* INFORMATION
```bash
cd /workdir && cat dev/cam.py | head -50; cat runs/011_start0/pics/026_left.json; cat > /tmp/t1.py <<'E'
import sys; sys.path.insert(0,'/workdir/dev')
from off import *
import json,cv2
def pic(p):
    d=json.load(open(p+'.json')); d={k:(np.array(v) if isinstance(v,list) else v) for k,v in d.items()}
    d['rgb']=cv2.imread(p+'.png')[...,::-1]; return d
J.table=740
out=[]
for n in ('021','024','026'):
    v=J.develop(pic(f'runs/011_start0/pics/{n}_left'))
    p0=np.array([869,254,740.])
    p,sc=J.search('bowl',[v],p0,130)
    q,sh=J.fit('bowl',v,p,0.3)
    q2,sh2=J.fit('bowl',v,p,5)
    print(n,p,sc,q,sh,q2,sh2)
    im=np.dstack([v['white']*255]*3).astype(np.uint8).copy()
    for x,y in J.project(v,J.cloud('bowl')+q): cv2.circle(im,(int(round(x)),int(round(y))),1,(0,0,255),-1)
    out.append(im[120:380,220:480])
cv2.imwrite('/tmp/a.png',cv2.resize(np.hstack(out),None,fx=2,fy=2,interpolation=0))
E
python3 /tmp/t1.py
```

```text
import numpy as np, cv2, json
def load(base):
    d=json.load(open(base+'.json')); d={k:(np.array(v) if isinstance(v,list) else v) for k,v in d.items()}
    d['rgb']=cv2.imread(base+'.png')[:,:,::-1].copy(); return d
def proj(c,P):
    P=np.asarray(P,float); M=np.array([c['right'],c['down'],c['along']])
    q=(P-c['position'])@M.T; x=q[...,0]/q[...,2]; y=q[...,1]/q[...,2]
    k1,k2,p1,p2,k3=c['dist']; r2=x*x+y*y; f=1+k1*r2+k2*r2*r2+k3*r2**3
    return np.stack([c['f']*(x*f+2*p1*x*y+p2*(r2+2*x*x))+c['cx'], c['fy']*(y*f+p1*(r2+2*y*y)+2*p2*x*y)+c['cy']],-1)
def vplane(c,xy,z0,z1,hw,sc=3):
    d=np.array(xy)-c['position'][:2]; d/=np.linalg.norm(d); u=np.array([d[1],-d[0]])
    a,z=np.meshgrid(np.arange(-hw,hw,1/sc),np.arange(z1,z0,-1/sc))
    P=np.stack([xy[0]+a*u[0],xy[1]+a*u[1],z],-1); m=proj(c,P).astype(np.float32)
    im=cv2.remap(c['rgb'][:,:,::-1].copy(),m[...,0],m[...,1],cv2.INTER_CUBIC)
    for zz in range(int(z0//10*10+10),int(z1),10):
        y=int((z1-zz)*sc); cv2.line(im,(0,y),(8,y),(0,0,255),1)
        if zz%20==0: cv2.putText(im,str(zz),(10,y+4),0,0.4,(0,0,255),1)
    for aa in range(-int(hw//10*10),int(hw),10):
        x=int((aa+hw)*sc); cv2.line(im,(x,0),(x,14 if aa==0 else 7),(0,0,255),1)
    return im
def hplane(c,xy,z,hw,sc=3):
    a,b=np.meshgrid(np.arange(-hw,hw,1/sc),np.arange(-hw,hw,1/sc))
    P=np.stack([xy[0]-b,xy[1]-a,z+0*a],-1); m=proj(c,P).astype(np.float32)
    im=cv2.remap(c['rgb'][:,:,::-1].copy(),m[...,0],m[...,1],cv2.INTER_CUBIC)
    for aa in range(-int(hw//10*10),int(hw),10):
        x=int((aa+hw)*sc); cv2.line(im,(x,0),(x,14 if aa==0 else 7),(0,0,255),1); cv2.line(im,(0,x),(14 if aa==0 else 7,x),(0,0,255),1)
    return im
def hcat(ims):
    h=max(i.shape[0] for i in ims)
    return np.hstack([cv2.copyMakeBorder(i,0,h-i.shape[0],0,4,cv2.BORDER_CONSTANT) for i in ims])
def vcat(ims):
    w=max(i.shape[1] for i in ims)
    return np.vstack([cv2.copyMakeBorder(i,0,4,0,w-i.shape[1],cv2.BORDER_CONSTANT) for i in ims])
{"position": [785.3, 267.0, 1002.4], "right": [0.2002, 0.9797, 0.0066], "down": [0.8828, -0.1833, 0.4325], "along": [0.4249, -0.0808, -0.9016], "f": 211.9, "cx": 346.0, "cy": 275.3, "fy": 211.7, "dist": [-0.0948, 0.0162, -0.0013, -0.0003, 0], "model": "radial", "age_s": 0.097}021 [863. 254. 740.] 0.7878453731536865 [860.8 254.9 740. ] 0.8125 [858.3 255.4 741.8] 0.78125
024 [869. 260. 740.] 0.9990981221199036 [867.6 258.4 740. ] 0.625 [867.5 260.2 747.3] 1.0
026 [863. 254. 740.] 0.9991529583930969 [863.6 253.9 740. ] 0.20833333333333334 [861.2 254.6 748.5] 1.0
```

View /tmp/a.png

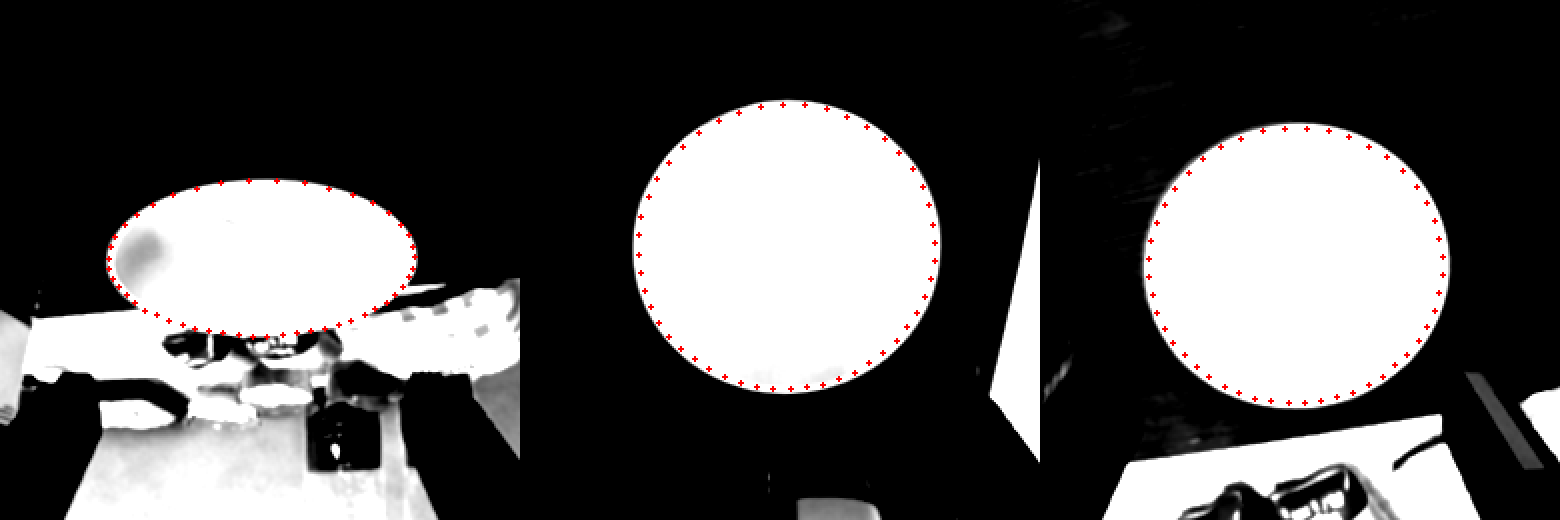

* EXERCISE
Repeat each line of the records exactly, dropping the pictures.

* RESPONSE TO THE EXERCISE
```bash
cd /workdir && cat dev/cam.py | head -50; cat runs/011_start0/pics/026_left.json; cat > /tmp/t1.py <<'E'
import sys; sys.path.insert(0,'/workdir/dev')
from off import *
import json,cv2
def pic(p):
    d=json.load(open(p+'.json')); d={k:(np.array(v) if isinstance(v,list) else v) for k,v in d.items()}
    d['rgb']=cv2.imread(p+'.png')[...,::-1]; return d
J.table=740
out=[]
for n in ('021','024','026'):
    v=J.develop(pic(f'runs/011_start0/pics/{n}_left'))
    p0=np.array([869,254,740.])
    p,sc=J.search('bowl',[v],p0,130)
    q,sh=J.fit('bowl',v,p,0.3)
    q2,sh2=J.fit('bowl',v,p,5)
    print(n,p,sc,q,sh,q2,sh2)
    im=np.dstack([v['white']*255]*3).astype(np.uint8).copy()
    for x,y in J.project(v,J.cloud('bowl')+q): cv2.circle(im,(int(round(x)),int(round(y))),1,(0,0,255),-1)
    out.append(im[120:380,220:480])
cv2.imwrite('/tmp/a.png',cv2.resize(np.hstack(out),None,fx=2,fy=2,interpolation=0))
E
python3 /tmp/t1.py
```

```text
import numpy as np, cv2, json
def load(base):
    d=json.load(open(base+'.json')); d={k:(np.array(v) if isinstance(v,list) else v) for k,v in d.items()}
    d['rgb']=cv2.imread(base+'.png')[:,:,::-1].copy(); return d
def proj(c,P):
    P=np.asarray(P,float); M=np.array([c['right'],c['down'],c['along']])
    q=(P-c['position'])@M.T; x=q[...,0]/q[...,2]; y=q[...,1]/q[...,2]
    k1,k2,p1,p2,k3=c['dist']; r2=x*x+y*y; f=1+k1*r2+k2*r2*r2+k3*r2**3
    return np.stack([c['f']*(x*f+2*p1*x*y+p2*(r2+2*x*x))+c['cx'], c['fy']*(y*f+p1*(r2+2*y*y)+2*p2*x*y)+c['cy']],-1)
def vplane(c,xy,z0,z1,hw,sc=3):
    d=np.array(xy)-c['position'][:2]; d/=np.linalg.norm(d); u=np.array([d[1],-d[0]])
    a,z=np.meshgrid(np.arange(-hw,hw,1/sc),np.arange(z1,z0,-1/sc))
    P=np.stack([xy[0]+a*u[0],xy[1]+a*u[1],z],-1); m=proj(c,P).astype(np.float32)
    im=cv2.remap(c['rgb'][:,:,::-1].copy(),m[...,0],m[...,1],cv2.INTER_CUBIC)
    for zz in range(int(z0//10*10+10),int(z1),10):
        y=int((z1-zz)*sc); cv2.line(im,(0,y),(8,y),(0,0,255),1)
        if zz%20==0: cv2.putText(im,str(zz),(10,y+4),0,0.4,(0,0,255),1)
    for aa in range(-int(hw//10*10),int(hw),10):
        x=int((aa+hw)*sc); cv2.line(im,(x,0),(x,14 if aa==0 else 7),(0,0,255),1)
    return im
def hplane(c,xy,z,hw,sc=3):
    a,b=np.meshgrid(np.arange(-hw,hw,1/sc),np.arange(-hw,hw,1/sc))
    P=np.stack([xy[0]-b,xy[1]-a,z+0*a],-1); m=proj(c,P).astype(np.float32)
    im=cv2.remap(c['rgb'][:,:,::-1].copy(),m[...,0],m[...,1],cv2.INTER_CUBIC)
    for aa in range(-int(hw//10*10),int(hw),10):
        x=int((aa+hw)*sc); cv2.line(im,(x,0),(x,14 if aa==0 else 7),(0,0,255),1); cv2.line(im,(0,x),(14 if aa==0 else 7,x),(0,0,255),1)
    return im
def hcat(ims):
    h=max(i.shape[0] for i in ims)
    return np.hstack([cv2.copyMakeBorder(i,0,h-i.shape[0],0,4,cv2.BORDER_CONSTANT) for i in ims])
def vcat(ims):
    w=max(i.shape[1] for i in ims)
    return np.vstack([cv2.copyMakeBorder(i,0,4,0,w-i.shape[1],cv2.BORDER_CONSTANT) for i in ims])
{"position": [785.3, 267.0, 1002.4], "right": [0.2002, 0.9797, 0.0066], "down": [0.8828, -0.1833, 0.4325], "along": [0.4249, -0.0808, -0.9016], "f": 211.9, "cx": 346.0, "cy": 275.3, "fy": 211.7, "dist": [-0.0948, 0.0162, -0.0013, -0.0003, 0], "model": "radial", "age_s": 0.097}021 [863. 254. 740.] 0.7878453731536865 [860.8 254.9 740. ] 0.8125 [858.3 255.4 741.8] 0.78125
024 [869. 260. 740.] 0.9990981221199036 [867.6 258.4 740. ] 0.625 [867.5 260.2 747.3] 1.0
026 [863. 254. 740.] 0.9991529583930969 [863.6 253.9 740. ] 0.20833333333333334 [861.2 254.6 748.5] 1.0
```

View /tmp/a.png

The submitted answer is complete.